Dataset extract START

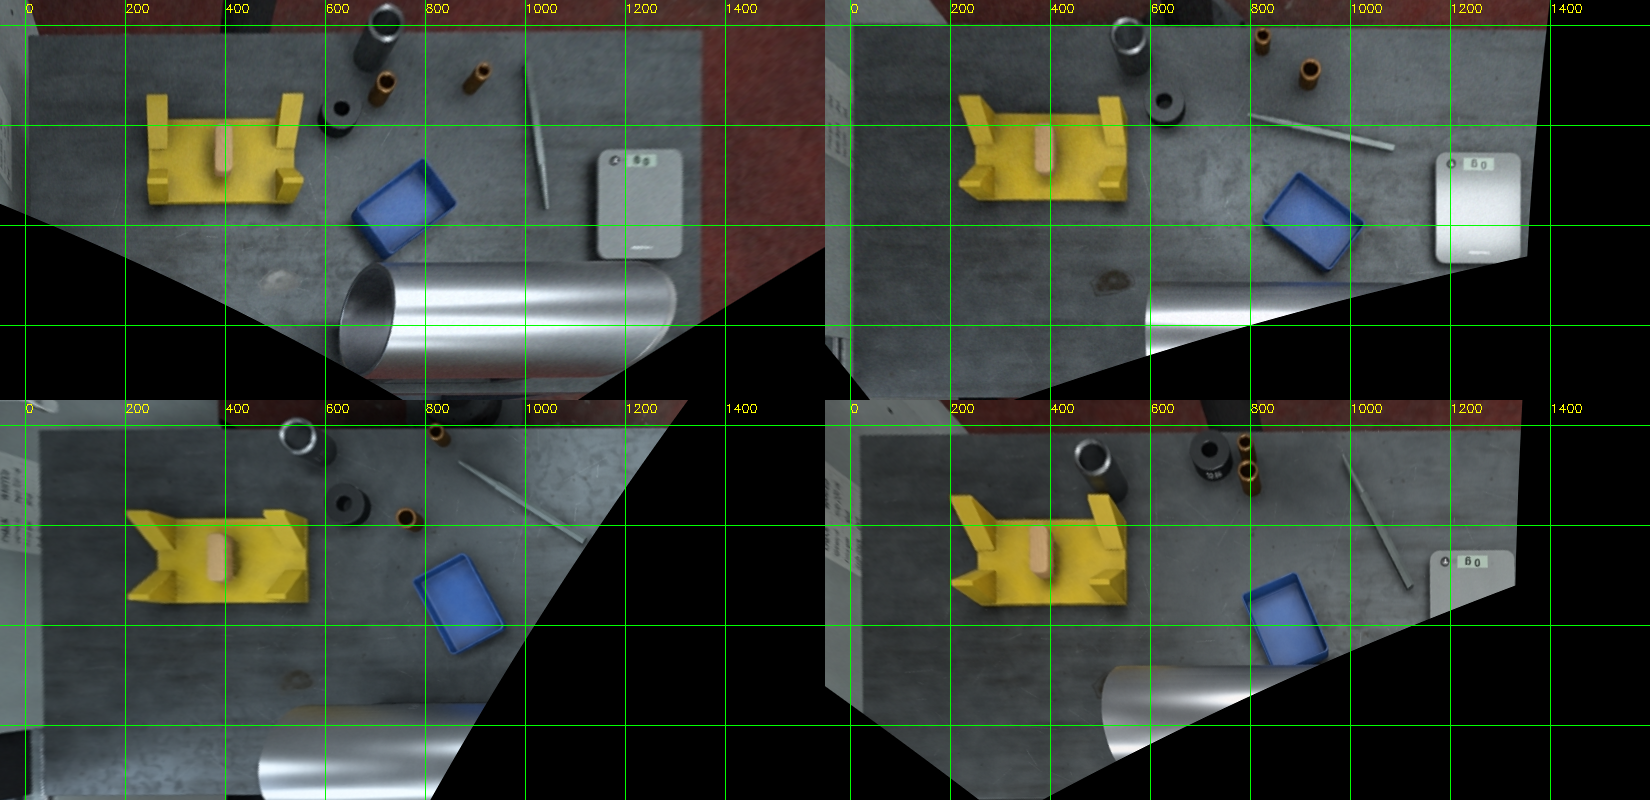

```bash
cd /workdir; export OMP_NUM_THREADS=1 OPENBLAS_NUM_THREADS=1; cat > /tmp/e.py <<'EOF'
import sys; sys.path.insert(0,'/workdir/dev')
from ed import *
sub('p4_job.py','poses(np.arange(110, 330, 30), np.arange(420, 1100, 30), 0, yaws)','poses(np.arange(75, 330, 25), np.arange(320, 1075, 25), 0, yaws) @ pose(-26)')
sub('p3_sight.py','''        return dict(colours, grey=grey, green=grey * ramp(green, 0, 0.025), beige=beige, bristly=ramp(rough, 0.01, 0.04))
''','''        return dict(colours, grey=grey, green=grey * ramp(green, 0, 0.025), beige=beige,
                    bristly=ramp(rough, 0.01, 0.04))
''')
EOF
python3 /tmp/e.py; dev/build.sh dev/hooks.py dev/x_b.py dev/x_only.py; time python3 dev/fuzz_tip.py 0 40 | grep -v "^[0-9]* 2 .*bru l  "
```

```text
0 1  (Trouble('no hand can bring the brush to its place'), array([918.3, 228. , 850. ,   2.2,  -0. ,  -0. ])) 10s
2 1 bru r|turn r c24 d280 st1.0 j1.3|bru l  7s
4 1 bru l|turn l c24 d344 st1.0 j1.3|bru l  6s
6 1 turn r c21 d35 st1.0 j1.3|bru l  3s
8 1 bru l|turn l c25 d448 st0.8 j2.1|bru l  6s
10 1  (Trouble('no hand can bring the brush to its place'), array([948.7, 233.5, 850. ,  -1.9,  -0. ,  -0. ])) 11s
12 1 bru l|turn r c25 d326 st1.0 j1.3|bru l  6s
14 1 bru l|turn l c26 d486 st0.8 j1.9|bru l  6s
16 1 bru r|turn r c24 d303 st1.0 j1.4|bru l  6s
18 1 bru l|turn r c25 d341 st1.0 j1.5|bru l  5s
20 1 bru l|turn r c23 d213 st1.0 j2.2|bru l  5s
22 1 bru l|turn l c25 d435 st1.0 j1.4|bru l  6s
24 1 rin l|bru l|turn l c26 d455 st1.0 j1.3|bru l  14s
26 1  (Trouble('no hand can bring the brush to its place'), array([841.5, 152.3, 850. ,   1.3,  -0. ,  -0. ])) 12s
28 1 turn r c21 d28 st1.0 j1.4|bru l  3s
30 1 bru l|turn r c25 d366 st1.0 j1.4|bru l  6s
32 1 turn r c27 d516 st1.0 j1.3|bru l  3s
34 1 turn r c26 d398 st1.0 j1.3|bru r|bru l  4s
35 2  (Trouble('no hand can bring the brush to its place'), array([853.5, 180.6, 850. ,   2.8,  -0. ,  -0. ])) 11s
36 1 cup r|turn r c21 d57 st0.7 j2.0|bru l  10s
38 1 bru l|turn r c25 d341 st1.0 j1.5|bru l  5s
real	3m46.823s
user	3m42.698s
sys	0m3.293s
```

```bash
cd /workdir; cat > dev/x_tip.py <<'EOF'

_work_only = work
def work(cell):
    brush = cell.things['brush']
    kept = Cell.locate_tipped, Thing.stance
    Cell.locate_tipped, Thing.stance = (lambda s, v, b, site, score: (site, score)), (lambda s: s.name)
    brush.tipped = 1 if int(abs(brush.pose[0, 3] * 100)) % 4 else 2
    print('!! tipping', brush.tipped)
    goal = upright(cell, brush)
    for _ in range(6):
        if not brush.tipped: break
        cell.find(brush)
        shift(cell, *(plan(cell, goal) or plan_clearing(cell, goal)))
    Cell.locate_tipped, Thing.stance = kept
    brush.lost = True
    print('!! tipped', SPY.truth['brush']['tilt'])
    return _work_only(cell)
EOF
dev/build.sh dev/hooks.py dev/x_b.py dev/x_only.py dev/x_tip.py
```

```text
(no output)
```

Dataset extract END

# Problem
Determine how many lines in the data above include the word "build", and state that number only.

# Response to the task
2